Mumbai, June 18: Stocks tumbled, the rupee floundered and the bond yields leapt as the markets clawed values out of tradeable instruments and pounded the currency in frustration over the RBI's decision to stand firm on rates.
With the central bank deciding not to cut benchmark interest rates, the Sensex plunged 244 points, while the rupee closed at a two-week low of Rs 55.93 against the dollar.
Elsewhere, yields on 10-year government securities rose nearly 9 basis points to 8.43 per cent.
Government bond yields move in opposite direction to their prices.
The markets had been counting on a 25-basis-point cut in the repo rate to act like a magic potion that would revive a flagging economy.
However, the RBI chose not to cut the policy rates, which killed off any possibility of a domino effect on lending rates in the financial system. By reigniting concerns over inflation, many felt that the RBI was also squelching any chance of a rate cut in the immediate future.

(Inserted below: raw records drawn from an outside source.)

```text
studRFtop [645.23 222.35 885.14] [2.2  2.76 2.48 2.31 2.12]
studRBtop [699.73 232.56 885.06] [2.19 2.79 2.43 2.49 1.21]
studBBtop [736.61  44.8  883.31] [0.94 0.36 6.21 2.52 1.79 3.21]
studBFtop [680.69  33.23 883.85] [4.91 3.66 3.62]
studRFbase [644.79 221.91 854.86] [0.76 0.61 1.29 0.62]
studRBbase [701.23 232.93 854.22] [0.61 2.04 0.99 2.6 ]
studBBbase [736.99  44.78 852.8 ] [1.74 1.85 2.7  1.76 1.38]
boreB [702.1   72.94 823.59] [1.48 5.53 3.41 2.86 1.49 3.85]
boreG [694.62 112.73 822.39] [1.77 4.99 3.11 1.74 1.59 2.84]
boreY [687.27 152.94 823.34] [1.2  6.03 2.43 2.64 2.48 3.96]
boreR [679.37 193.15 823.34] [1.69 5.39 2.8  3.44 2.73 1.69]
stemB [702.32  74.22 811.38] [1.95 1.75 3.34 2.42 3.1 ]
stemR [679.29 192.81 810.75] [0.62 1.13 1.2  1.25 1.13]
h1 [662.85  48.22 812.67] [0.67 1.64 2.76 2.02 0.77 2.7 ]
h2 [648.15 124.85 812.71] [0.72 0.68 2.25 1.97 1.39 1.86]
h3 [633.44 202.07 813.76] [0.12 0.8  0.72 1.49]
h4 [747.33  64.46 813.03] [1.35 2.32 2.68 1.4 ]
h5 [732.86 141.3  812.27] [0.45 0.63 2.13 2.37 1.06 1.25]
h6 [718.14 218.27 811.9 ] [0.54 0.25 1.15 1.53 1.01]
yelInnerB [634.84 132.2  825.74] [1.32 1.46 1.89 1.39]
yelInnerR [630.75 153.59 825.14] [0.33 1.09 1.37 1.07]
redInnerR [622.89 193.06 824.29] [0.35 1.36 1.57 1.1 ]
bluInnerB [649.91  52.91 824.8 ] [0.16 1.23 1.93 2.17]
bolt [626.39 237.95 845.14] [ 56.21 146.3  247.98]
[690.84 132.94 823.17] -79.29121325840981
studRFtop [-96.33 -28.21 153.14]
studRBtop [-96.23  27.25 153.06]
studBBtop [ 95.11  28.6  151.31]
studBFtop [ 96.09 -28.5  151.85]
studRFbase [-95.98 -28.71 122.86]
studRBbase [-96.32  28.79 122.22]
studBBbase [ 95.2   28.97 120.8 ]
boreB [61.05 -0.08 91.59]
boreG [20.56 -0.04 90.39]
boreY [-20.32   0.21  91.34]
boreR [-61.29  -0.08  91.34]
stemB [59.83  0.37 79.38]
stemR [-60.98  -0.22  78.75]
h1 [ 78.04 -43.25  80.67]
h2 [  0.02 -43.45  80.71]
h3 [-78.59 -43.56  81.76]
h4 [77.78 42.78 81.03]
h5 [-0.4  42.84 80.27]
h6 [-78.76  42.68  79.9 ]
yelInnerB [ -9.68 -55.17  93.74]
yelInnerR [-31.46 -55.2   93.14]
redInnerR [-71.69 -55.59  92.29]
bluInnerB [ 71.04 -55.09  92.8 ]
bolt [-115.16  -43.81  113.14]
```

The stock markets were the worst-hit. Investors were gung-ho in the morning because of the reassuring news that pro-reform parties would form the government in Greece after the elections held there on Sunday, which helped the Sensex to open above the 17000 mark. It allayed fears that Greece would be the first nation to leave the Eurozone.
Buoyed by hopes that the central bank would announce its second rate cut this year, the Sensex hit an intra-day high of 17109.95, a gain of 159 points. However, equities began to quickly lose their gains after 11am when details of the mid-quarter review came. With no policy rate cuts, the index slumped to a day's low of 16636.09, before ending at 16705.83, a drop of 244 points.
Market circles said the fall would have been higher if news had filtered into the market during trading hours that Fitch had also lowered its outlook on India's credit rating to negative from stable. "It could have an impact tomorrow," said one analyst.
While investor wealth was eroded by Rs 75,000 crore, banks, realty and auto stocks bore the brunt. Even as 28 counters in the 30-share Sensex closed with losses, the BSE Bankex and realty indices were the biggest losers in percentage terms.
"From the market's perspective, this (the monetary policy) is disappointing and it will now have to wait for government action (which has been delayed) and the monsoon progress to see any sustained uptrend. Any liquidity infusion globally, may also support markets," said Dipen Shah, head of fundamental research at Kotak Securities.
The rupee also tumbled under pressure and slid below the 56-mark to an intra-day low of 56.04, before gaining some ground to close at Rs 55.93, a fall of nearly 1 per cent, or 53 paise.